O segundo fator, talvez mais concreto, é a contratação do wide receiver DJ Moore. Ele representa o recebedor X mais genuíno que os Bills têm desde a saída de Stefon Diggs, atualmente free agent. Essa distinção é importante porque times costumam hesitar em usar formações desequilibradas quando não possuem um jogador isolado no lado contrário da jogada capaz de vencer disputas individuais, especialmente nas áreas intermediárias e profundas do campo.

Por que o recebedor X importa tanto

Há um detalhe técnico relevante sobre como as formações 3×1 ou 1×3 costumam funcionar na prática. Nesses esquemas, os times frequentemente iniciam a progressão de leitura pela combinação de rotas do lado com mais recebedores, antes de voltar o olhar para o lado oposto da formação, onde geralmente há uma rota de “dig” (corte horizontal) esperando o quarterback. Sem um recebedor confiável para vencer essa rota horizontal intermediária no lado isolado, a tendência natural é que o time evite montar esse tipo de formação com mais frequência.

Ainda que o ataque aéreo de Buffalo tenha sido uma das unidades de destaque da NFL em 2025, mesmo os defensores mais fervorosos do elenco reconheceriam a ausência de um recebedor X de alta qualidade e confiança. A esperança do time era que Keon Coleman evoluísse para esse papel, mas agora, com Moore no elenco, essa expectativa perde relevância. A avaliação é que Moore deve assumir essa função praticamente de imediato, embora certamente também seja utilizado em outras posições dentro da formação ofensiva.

A influência de Joe Brady e o paralelo com Sean Payton

Outro elemento central envolve Joe Brady, que segue no comando ofensivo dos Bills, agora como head coach, após ter sido coordenador ofensivo. Brady já se autodenominou publicamente como um “discípulo de Sean Payton”, uma referência direta ao renomado técnico conhecido por esquemas ofensivos criativos e agressivos.

Como ponto de comparação, o Denver Broncos, atualmente comandado por Payton, utilizou formações desequilibradas em 40,02% de suas jogadas em 2025. Esse número serve como uma espécie de referência ou “teto” hipotético para o que os Bills poderiam alcançar caso Brady realmente aplique influências semelhantes às de seu mentor. 

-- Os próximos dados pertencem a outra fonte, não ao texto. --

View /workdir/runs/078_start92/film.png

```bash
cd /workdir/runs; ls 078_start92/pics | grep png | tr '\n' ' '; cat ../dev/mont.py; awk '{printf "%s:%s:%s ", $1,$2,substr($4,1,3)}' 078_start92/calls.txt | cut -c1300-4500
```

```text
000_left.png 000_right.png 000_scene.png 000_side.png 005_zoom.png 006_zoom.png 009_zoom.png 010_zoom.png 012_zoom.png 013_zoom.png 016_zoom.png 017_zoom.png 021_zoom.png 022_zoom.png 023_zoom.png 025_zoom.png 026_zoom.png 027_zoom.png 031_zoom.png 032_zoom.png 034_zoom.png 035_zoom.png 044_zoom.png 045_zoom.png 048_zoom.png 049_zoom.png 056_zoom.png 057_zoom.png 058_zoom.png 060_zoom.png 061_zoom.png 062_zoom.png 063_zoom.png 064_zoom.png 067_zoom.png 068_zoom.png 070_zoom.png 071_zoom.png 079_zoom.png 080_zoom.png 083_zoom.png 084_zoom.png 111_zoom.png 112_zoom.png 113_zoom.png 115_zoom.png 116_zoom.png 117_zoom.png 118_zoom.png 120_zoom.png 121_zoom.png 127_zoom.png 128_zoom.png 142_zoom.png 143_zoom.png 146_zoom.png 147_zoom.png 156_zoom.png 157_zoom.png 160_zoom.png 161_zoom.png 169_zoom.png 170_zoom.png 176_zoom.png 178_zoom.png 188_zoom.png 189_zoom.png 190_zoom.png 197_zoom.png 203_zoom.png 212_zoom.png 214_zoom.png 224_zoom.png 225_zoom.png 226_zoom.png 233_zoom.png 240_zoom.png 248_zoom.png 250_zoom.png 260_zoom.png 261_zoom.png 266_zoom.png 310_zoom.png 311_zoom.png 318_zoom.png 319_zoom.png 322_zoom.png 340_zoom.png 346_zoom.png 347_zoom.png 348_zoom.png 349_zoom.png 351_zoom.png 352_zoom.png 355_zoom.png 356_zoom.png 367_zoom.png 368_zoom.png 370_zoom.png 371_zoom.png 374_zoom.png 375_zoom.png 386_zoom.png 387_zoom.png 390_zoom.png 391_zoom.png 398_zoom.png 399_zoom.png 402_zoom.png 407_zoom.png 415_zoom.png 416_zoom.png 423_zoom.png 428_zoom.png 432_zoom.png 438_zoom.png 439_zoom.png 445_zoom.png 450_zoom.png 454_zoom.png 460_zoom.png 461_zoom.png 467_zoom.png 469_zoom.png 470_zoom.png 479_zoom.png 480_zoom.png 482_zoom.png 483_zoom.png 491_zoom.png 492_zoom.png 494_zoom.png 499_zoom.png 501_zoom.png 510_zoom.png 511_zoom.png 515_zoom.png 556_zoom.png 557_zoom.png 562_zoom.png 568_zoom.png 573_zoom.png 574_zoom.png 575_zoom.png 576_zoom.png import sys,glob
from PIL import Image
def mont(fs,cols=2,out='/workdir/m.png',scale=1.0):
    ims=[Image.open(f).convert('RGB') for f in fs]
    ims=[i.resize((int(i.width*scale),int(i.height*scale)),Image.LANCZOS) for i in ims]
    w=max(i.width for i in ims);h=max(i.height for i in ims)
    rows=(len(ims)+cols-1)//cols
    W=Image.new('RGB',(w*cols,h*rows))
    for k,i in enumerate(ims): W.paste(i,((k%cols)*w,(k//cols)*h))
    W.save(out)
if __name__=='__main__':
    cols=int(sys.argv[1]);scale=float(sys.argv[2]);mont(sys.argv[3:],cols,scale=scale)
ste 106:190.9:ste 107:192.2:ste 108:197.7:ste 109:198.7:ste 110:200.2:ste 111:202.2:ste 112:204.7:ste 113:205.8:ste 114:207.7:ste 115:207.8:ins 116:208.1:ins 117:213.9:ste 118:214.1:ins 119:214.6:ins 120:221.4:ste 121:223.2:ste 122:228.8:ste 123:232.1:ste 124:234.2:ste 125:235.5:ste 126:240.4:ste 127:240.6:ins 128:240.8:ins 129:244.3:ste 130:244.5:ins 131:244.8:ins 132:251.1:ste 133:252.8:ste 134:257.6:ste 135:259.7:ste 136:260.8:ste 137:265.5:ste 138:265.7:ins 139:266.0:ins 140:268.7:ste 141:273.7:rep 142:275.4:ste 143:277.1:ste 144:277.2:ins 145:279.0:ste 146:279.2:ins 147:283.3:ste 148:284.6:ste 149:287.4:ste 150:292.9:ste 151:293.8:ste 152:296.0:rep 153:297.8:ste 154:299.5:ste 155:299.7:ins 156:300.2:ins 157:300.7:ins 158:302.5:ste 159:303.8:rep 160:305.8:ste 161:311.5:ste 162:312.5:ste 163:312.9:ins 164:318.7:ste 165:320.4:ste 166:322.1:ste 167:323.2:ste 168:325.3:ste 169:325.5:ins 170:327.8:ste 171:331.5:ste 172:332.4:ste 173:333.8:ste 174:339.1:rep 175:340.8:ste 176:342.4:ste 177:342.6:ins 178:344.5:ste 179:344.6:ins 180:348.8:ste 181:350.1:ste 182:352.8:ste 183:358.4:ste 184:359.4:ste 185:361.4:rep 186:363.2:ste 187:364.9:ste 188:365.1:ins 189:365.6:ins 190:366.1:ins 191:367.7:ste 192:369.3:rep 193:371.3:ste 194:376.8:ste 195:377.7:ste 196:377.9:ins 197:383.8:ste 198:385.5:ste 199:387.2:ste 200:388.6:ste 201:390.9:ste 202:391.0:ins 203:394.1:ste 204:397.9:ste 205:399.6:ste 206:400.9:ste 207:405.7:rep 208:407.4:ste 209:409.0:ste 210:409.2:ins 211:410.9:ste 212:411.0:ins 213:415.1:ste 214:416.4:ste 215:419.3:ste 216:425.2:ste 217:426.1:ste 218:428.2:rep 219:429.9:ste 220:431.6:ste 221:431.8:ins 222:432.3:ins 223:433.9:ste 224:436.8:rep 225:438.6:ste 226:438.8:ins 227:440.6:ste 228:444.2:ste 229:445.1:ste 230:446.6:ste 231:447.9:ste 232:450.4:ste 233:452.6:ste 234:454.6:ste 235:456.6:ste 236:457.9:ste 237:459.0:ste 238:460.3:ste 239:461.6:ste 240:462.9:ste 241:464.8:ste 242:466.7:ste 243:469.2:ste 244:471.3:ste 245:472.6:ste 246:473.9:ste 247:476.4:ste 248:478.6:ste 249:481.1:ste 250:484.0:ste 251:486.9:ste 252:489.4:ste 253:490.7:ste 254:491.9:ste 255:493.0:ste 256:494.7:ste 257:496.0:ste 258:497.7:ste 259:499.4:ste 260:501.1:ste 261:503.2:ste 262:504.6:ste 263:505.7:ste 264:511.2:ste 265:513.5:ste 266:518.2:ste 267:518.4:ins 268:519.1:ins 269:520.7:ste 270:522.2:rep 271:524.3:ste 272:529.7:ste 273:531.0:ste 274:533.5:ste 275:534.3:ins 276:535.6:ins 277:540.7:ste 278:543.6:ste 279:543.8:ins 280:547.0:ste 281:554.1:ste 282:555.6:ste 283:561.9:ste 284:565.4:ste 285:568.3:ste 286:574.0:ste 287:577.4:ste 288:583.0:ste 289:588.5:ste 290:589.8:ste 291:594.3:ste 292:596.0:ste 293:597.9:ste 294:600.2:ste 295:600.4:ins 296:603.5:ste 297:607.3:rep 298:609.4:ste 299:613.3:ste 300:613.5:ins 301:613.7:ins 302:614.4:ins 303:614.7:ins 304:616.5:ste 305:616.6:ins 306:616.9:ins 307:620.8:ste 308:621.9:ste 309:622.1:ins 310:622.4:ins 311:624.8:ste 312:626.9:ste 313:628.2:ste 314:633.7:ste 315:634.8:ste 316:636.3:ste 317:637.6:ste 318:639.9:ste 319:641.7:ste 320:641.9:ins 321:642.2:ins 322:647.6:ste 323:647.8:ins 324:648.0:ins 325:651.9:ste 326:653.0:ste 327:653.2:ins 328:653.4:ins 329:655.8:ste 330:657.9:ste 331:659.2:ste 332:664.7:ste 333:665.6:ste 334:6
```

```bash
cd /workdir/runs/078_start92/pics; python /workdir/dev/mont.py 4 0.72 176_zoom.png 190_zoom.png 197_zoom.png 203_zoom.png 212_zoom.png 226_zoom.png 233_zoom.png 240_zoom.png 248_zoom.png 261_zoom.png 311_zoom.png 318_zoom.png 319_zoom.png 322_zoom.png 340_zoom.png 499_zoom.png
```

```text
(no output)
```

O que esperar para a próxima temporada da NFL

A grande pergunta que fica no ar é se Buffalo conseguirá atingir esse patamar de 40% de formações desequilibradas e apresentar um aumento perceptível nessa métrica ao longo da temporada de 2026 da NFL. Trata-se de um aspecto que promete ser acompanhado de perto conforme a temporada avança, à medida que tanto Brady quanto Moore imprimem suas respectivas marcas no ataque da equipe.

Vale destacar que essa é uma análise especulativa baseada em tendências e no perfil dos jogadores e treinadores envolvidos, não uma confirmação de mudança estratégica definitiva. Ainda assim, a combinação entre a saída de uma figura influente como McDermott e a chegada de um recebedor com o perfil de Moore oferece motivos concretos para acreditar que o ataque de Buffalo pode, sim, se tornar menos simétrico e mais imprevisível na próxima temporada, algo que fãs e analistas da NFL certamente vão monitorar assim que os jogos da pré-temporada e da fase regular começarem.